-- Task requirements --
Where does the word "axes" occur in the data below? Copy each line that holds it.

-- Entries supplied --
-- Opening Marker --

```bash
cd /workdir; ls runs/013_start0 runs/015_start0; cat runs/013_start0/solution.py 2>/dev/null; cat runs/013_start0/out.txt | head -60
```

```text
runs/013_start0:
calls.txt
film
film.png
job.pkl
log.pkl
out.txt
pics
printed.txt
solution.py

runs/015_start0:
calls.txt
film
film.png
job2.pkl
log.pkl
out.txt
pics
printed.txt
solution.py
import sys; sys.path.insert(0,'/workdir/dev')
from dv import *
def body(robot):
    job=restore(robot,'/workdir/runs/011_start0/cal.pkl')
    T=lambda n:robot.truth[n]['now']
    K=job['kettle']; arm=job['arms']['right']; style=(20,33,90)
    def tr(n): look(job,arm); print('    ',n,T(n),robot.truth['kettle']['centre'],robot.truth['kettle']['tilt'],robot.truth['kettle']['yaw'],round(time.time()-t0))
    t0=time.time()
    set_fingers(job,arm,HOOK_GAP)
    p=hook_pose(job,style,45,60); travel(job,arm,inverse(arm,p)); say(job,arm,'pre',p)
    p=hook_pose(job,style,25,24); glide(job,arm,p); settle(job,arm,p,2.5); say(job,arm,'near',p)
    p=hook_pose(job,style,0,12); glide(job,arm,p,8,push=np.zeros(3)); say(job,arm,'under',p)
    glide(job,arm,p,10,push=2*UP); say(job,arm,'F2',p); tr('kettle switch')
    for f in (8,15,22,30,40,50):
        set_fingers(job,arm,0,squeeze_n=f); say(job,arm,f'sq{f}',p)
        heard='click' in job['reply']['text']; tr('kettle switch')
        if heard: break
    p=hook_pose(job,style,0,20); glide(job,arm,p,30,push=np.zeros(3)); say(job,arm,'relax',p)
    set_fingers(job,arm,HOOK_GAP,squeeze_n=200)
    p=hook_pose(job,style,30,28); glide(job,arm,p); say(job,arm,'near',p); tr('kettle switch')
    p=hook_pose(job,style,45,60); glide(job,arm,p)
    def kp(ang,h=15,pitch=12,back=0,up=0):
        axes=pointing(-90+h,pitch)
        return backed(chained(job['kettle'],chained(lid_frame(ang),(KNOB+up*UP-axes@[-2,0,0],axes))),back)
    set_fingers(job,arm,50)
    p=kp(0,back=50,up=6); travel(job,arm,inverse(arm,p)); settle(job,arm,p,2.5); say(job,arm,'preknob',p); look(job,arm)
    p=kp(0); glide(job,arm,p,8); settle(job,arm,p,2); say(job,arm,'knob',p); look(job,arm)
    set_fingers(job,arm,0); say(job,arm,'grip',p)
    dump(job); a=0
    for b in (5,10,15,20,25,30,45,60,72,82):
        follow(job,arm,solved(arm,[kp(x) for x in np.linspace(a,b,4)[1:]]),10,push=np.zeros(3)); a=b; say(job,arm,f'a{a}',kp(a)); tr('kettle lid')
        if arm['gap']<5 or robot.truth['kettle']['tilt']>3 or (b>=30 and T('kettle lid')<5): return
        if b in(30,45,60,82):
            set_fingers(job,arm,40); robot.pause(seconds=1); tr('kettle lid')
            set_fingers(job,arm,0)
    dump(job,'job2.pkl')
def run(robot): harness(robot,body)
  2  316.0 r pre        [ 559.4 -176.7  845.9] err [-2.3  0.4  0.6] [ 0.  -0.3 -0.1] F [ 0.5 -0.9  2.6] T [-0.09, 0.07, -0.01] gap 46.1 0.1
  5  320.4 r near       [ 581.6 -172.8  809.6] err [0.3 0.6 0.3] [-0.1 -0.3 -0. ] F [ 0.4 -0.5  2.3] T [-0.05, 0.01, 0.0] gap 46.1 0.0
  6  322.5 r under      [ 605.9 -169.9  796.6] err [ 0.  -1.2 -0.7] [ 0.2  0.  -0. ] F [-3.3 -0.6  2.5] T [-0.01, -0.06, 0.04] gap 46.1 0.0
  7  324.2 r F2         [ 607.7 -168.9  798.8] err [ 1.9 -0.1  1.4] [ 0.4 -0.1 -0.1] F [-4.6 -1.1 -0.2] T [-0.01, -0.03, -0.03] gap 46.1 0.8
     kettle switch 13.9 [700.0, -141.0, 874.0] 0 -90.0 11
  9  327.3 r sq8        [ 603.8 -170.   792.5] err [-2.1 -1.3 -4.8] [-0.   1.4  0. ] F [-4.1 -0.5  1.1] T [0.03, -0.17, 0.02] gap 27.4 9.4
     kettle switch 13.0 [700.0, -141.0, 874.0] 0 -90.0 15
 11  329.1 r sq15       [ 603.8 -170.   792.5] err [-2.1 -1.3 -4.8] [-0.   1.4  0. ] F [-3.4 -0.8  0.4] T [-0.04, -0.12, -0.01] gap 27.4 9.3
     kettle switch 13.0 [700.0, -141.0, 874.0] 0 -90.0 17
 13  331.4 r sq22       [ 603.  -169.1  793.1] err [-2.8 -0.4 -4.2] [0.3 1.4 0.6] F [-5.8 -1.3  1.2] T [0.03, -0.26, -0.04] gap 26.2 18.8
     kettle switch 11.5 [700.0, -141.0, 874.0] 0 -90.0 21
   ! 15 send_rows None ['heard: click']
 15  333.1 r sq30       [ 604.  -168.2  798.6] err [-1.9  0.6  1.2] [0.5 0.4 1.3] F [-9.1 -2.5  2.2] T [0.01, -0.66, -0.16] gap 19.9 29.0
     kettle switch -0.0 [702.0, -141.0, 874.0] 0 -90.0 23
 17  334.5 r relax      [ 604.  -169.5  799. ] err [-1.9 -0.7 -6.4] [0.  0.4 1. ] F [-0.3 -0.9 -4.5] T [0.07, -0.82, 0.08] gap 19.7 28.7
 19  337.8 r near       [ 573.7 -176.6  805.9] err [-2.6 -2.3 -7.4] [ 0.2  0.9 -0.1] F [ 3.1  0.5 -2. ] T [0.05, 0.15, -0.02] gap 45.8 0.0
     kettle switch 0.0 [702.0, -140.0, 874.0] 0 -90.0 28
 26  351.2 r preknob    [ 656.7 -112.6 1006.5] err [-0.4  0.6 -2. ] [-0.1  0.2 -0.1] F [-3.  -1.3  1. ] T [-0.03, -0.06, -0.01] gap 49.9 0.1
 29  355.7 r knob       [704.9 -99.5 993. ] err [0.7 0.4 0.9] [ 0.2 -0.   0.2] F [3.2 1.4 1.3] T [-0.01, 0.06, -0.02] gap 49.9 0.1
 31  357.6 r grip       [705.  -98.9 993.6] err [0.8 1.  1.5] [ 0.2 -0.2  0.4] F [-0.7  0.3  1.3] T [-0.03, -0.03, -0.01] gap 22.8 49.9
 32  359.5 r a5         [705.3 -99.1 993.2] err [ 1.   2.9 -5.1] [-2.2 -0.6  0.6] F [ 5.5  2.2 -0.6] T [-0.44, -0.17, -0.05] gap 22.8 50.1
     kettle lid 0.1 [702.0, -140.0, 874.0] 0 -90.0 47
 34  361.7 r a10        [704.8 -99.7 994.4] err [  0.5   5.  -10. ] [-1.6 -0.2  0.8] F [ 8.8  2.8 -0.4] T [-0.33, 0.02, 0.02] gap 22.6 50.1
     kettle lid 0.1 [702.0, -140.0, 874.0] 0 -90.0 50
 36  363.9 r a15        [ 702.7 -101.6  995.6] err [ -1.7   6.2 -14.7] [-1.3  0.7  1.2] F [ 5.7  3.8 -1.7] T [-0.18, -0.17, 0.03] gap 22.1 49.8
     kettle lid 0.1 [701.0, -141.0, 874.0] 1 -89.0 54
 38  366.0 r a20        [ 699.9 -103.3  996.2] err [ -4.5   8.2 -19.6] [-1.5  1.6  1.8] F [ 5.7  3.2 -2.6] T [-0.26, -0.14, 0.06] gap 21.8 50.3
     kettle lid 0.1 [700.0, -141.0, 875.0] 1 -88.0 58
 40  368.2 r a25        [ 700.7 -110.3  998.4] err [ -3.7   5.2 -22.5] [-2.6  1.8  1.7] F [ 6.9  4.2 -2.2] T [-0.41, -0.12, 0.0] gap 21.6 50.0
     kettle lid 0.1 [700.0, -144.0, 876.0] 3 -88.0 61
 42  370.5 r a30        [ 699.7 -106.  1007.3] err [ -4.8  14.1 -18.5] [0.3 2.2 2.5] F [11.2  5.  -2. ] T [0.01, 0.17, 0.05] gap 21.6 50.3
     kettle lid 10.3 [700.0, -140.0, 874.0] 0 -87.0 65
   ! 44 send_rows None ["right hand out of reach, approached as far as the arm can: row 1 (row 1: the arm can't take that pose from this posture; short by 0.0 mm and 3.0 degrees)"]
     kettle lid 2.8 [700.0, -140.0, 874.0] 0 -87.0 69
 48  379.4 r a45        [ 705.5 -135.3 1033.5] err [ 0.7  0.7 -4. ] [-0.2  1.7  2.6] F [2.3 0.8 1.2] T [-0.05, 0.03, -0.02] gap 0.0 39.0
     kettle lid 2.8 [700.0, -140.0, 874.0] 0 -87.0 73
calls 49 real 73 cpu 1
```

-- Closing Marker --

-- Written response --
        axes=pointing(-90+h,pitch)
        return backed(chained(job['kettle'],chained(lid_frame(ang),(KNOB+up*UP-axes@[-2,0,0],axes))),back)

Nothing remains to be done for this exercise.